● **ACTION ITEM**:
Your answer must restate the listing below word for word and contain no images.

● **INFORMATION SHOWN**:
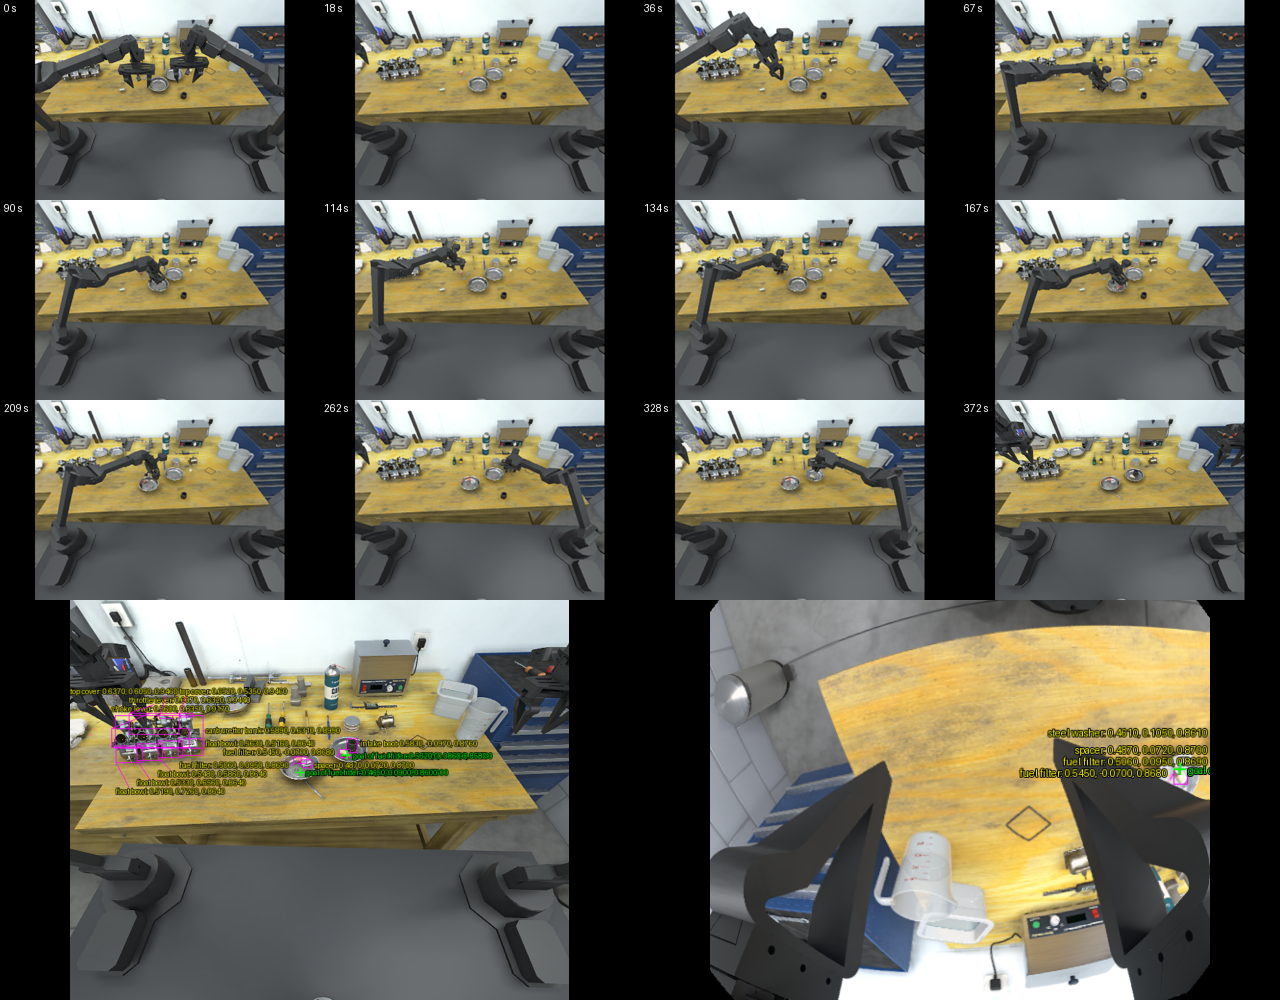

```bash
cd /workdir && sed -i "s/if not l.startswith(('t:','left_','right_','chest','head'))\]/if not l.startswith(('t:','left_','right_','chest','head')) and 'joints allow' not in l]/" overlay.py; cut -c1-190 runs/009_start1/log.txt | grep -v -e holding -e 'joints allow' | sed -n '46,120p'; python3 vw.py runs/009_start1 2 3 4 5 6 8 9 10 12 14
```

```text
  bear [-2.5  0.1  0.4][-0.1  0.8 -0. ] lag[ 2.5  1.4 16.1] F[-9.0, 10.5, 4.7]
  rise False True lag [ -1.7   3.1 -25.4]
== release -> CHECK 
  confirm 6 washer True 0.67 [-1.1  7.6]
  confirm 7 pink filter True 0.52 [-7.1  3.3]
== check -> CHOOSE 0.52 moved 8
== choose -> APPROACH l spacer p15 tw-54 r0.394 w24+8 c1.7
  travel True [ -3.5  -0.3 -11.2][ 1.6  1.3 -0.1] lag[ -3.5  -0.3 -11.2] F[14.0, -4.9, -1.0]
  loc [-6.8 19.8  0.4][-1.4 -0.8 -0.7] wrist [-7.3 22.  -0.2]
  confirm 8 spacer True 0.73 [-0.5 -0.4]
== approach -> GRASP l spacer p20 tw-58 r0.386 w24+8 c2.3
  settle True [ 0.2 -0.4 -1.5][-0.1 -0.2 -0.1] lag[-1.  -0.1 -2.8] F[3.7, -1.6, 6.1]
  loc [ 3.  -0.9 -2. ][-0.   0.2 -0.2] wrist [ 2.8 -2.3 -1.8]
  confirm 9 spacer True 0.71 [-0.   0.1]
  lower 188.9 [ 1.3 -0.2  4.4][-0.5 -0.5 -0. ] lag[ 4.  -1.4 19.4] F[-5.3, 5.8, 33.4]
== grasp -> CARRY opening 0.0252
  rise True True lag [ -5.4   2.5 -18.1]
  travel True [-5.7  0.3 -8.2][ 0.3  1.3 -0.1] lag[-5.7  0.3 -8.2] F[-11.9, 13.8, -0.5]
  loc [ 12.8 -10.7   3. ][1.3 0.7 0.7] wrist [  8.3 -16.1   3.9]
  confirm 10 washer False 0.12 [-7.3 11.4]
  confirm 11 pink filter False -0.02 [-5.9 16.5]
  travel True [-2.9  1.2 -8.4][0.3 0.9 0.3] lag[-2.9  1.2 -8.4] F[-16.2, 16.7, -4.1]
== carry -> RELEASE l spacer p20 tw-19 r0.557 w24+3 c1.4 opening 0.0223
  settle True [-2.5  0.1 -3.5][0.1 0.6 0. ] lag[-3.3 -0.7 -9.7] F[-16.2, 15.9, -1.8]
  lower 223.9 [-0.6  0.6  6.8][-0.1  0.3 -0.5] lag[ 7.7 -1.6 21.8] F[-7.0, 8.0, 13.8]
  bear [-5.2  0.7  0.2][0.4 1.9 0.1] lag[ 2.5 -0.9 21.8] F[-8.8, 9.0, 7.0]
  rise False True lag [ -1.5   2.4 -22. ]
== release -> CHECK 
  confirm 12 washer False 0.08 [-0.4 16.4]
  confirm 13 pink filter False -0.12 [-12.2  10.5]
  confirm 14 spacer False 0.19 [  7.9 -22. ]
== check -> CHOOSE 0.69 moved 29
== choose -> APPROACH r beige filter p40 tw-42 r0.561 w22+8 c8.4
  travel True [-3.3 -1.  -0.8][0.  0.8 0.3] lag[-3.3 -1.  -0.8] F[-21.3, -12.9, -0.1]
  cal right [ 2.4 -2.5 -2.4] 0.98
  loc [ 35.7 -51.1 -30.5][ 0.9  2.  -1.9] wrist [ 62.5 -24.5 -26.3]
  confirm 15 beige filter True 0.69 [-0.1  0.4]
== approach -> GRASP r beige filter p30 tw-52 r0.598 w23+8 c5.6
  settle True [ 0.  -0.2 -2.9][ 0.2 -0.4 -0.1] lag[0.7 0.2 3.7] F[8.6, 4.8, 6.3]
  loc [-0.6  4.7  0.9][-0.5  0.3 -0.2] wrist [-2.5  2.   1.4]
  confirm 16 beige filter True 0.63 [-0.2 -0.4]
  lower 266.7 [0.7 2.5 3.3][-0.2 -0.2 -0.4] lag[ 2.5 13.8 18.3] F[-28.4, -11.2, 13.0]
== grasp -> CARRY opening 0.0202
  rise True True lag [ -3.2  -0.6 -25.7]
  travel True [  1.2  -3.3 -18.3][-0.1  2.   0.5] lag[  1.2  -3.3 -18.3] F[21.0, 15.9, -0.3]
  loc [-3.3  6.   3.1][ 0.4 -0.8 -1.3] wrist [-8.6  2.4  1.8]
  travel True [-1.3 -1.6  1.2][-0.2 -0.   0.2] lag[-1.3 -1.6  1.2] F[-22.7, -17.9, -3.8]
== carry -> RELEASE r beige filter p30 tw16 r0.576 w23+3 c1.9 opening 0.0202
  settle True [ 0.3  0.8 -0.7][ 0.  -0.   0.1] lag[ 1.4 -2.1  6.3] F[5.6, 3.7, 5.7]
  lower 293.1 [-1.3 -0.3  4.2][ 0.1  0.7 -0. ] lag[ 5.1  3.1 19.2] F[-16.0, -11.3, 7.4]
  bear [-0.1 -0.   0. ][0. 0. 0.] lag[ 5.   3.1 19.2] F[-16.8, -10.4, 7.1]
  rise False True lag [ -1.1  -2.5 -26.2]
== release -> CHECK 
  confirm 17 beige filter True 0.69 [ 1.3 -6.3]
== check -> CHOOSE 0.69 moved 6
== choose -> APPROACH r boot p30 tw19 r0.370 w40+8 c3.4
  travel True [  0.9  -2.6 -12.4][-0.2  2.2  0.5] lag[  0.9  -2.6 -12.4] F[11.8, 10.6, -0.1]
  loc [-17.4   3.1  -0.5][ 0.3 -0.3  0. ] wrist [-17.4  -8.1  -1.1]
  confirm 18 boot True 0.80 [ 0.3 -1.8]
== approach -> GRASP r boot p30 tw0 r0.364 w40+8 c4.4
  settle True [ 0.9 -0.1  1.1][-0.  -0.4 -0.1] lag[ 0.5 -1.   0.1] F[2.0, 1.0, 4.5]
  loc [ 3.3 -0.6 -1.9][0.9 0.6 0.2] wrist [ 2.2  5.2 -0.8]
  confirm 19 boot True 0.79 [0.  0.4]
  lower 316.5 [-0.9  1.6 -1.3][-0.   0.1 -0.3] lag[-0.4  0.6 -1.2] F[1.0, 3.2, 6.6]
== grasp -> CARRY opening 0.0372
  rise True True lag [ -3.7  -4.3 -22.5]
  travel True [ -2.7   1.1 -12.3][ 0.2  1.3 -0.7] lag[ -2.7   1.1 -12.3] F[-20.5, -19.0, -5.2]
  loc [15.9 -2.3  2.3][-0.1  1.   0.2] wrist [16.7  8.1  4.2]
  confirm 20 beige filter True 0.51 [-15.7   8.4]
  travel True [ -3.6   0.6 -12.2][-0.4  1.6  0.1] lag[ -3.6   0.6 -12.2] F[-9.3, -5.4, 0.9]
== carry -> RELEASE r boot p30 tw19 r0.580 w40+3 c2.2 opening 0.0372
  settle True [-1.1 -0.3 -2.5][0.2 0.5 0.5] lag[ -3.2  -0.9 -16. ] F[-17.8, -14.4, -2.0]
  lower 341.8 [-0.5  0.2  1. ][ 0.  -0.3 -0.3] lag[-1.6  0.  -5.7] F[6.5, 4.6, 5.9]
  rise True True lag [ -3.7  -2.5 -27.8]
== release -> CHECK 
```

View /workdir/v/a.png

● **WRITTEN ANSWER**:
```bash
cd /workdir && sed -i "s/if not l.startswith(('t:','left_','right_','chest','head'))\]/if not l.startswith(('t:','left_','right_','chest','head')) and 'joints allow' not in l]/" overlay.py; cut -c1-190 runs/009_start1/log.txt | grep -v -e holding -e 'joints allow' | sed -n '46,120p'; python3 vw.py runs/009_start1 2 3 4 5 6 8 9 10 12 14
```

```text
  bear [-2.5  0.1  0.4][-0.1  0.8 -0. ] lag[ 2.5  1.4 16.1] F[-9.0, 10.5, 4.7]
  rise False True lag [ -1.7   3.1 -25.4]
== release -> CHECK 
  confirm 6 washer True 0.67 [-1.1  7.6]
  confirm 7 pink filter True 0.52 [-7.1  3.3]
== check -> CHOOSE 0.52 moved 8
== choose -> APPROACH l spacer p15 tw-54 r0.394 w24+8 c1.7
  travel True [ -3.5  -0.3 -11.2][ 1.6  1.3 -0.1] lag[ -3.5  -0.3 -11.2] F[14.0, -4.9, -1.0]
  loc [-6.8 19.8  0.4][-1.4 -0.8 -0.7] wrist [-7.3 22.  -0.2]
  confirm 8 spacer True 0.73 [-0.5 -0.4]
== approach -> GRASP l spacer p20 tw-58 r0.386 w24+8 c2.3
  settle True [ 0.2 -0.4 -1.5][-0.1 -0.2 -0.1] lag[-1.  -0.1 -2.8] F[3.7, -1.6, 6.1]
  loc [ 3.  -0.9 -2. ][-0.   0.2 -0.2] wrist [ 2.8 -2.3 -1.8]
  confirm 9 spacer True 0.71 [-0.   0.1]
  lower 188.9 [ 1.3 -0.2  4.4][-0.5 -0.5 -0. ] lag[ 4.  -1.4 19.4] F[-5.3, 5.8, 33.4]
== grasp -> CARRY opening 0.0252
  rise True True lag [ -5.4   2.5 -18.1]
  travel True [-5.7  0.3 -8.2][ 0.3  1.3 -0.1] lag[-5.7  0.3 -8.2] F[-11.9, 13.8, -0.5]
  loc [ 12.8 -10.7   3. ][1.3 0.7 0.7] wrist [  8.3 -16.1   3.9]
  confirm 10 washer False 0.12 [-7.3 11.4]
  confirm 11 pink filter False -0.02 [-5.9 16.5]
  travel True [-2.9  1.2 -8.4][0.3 0.9 0.3] lag[-2.9  1.2 -8.4] F[-16.2, 16.7, -4.1]
== carry -> RELEASE l spacer p20 tw-19 r0.557 w24+3 c1.4 opening 0.0223
  settle True [-2.5  0.1 -3.5][0.1 0.6 0. ] lag[-3.3 -0.7 -9.7] F[-16.2, 15.9, -1.8]
  lower 223.9 [-0.6  0.6  6.8][-0.1  0.3 -0.5] lag[ 7.7 -1.6 21.8] F[-7.0, 8.0, 13.8]
  bear [-5.2  0.7  0.2][0.4 1.9 0.1] lag[ 2.5 -0.9 21.8] F[-8.8, 9.0, 7.0]
  rise False True lag [ -1.5   2.4 -22. ]
== release -> CHECK 
  confirm 12 washer False 0.08 [-0.4 16.4]
  confirm 13 pink filter False -0.12 [-12.2  10.5]
  confirm 14 spacer False 0.19 [  7.9 -22. ]
== check -> CHOOSE 0.69 moved 29
== choose -> APPROACH r beige filter p40 tw-42 r0.561 w22+8 c8.4
  travel True [-3.3 -1.  -0.8][0.  0.8 0.3] lag[-3.3 -1.  -0.8] F[-21.3, -12.9, -0.1]
  cal right [ 2.4 -2.5 -2.4] 0.98
  loc [ 35.7 -51.1 -30.5][ 0.9  2.  -1.9] wrist [ 62.5 -24.5 -26.3]
  confirm 15 beige filter True 0.69 [-0.1  0.4]
== approach -> GRASP r beige filter p30 tw-52 r0.598 w23+8 c5.6
  settle True [ 0.  -0.2 -2.9][ 0.2 -0.4 -0.1] lag[0.7 0.2 3.7] F[8.6, 4.8, 6.3]
  loc [-0.6  4.7  0.9][-0.5  0.3 -0.2] wrist [-2.5  2.   1.4]
  confirm 16 beige filter True 0.63 [-0.2 -0.4]
  lower 266.7 [0.7 2.5 3.3][-0.2 -0.2 -0.4] lag[ 2.5 13.8 18.3] F[-28.4, -11.2, 13.0]
== grasp -> CARRY opening 0.0202
  rise True True lag [ -3.2  -0.6 -25.7]
  travel True [  1.2  -3.3 -18.3][-0.1  2.   0.5] lag[  1.2  -3.3 -18.3] F[21.0, 15.9, -0.3]
  loc [-3.3  6.   3.1][ 0.4 -0.8 -1.3] wrist [-8.6  2.4  1.8]
  travel True [-1.3 -1.6  1.2][-0.2 -0.   0.2] lag[-1.3 -1.6  1.2] F[-22.7, -17.9, -3.8]
== carry -> RELEASE r beige filter p30 tw16 r0.576 w23+3 c1.9 opening 0.0202
  settle True [ 0.3  0.8 -0.7][ 0.  -0.   0.1] lag[ 1.4 -2.1  6.3] F[5.6, 3.7, 5.7]
  lower 293.1 [-1.3 -0.3  4.2][ 0.1  0.7 -0. ] lag[ 5.1  3.1 19.2] F[-16.0, -11.3, 7.4]
  bear [-0.1 -0.   0. ][0. 0. 0.] lag[ 5.   3.1 19.2] F[-16.8, -10.4, 7.1]
  rise False True lag [ -1.1  -2.5 -26.2]
== release -> CHECK 
  confirm 17 beige filter True 0.69 [ 1.3 -6.3]
== check -> CHOOSE 0.69 moved 6
== choose -> APPROACH r boot p30 tw19 r0.370 w40+8 c3.4
  travel True [  0.9  -2.6 -12.4][-0.2  2.2  0.5] lag[  0.9  -2.6 -12.4] F[11.8, 10.6, -0.1]
  loc [-17.4   3.1  -0.5][ 0.3 -0.3  0. ] wrist [-17.4  -8.1  -1.1]
  confirm 18 boot True 0.80 [ 0.3 -1.8]
== approach -> GRASP r boot p30 tw0 r0.364 w40+8 c4.4
  settle True [ 0.9 -0.1  1.1][-0.  -0.4 -0.1] lag[ 0.5 -1.   0.1] F[2.0, 1.0, 4.5]
  loc [ 3.3 -0.6 -1.9][0.9 0.6 0.2] wrist [ 2.2  5.2 -0.8]
  confirm 19 boot True 0.79 [0.  0.4]
  lower 316.5 [-0.9  1.6 -1.3][-0.   0.1 -0.3] lag[-0.4  0.6 -1.2] F[1.0, 3.2, 6.6]
== grasp -> CARRY opening 0.0372
  rise True True lag [ -3.7  -4.3 -22.5]
  travel True [ -2.7   1.1 -12.3][ 0.2  1.3 -0.7] lag[ -2.7   1.1 -12.3] F[-20.5, -19.0, -5.2]
  loc [15.9 -2.3  2.3][-0.1  1.   0.2] wrist [16.7  8.1  4.2]
  confirm 20 beige filter True 0.51 [-15.7   8.4]
  travel True [ -3.6   0.6 -12.2][-0.4  1.6  0.1] lag[ -3.6   0.6 -12.2] F[-9.3, -5.4, 0.9]
== carry -> RELEASE r boot p30 tw19 r0.580 w40+3 c2.2 opening 0.0372
  settle True [-1.1 -0.3 -2.5][0.2 0.5 0.5] lag[ -3.2  -0.9 -16. ] F[-17.8, -14.4, -2.0]
  lower 341.8 [-0.5  0.2  1. ][ 0.  -0.3 -0.3] lag[-1.6  0.  -5.7] F[6.5, 4.6, 5.9]
  rise True True lag [ -3.7  -2.5 -27.8]
== release -> CHECK 
```

View /workdir/v/a.png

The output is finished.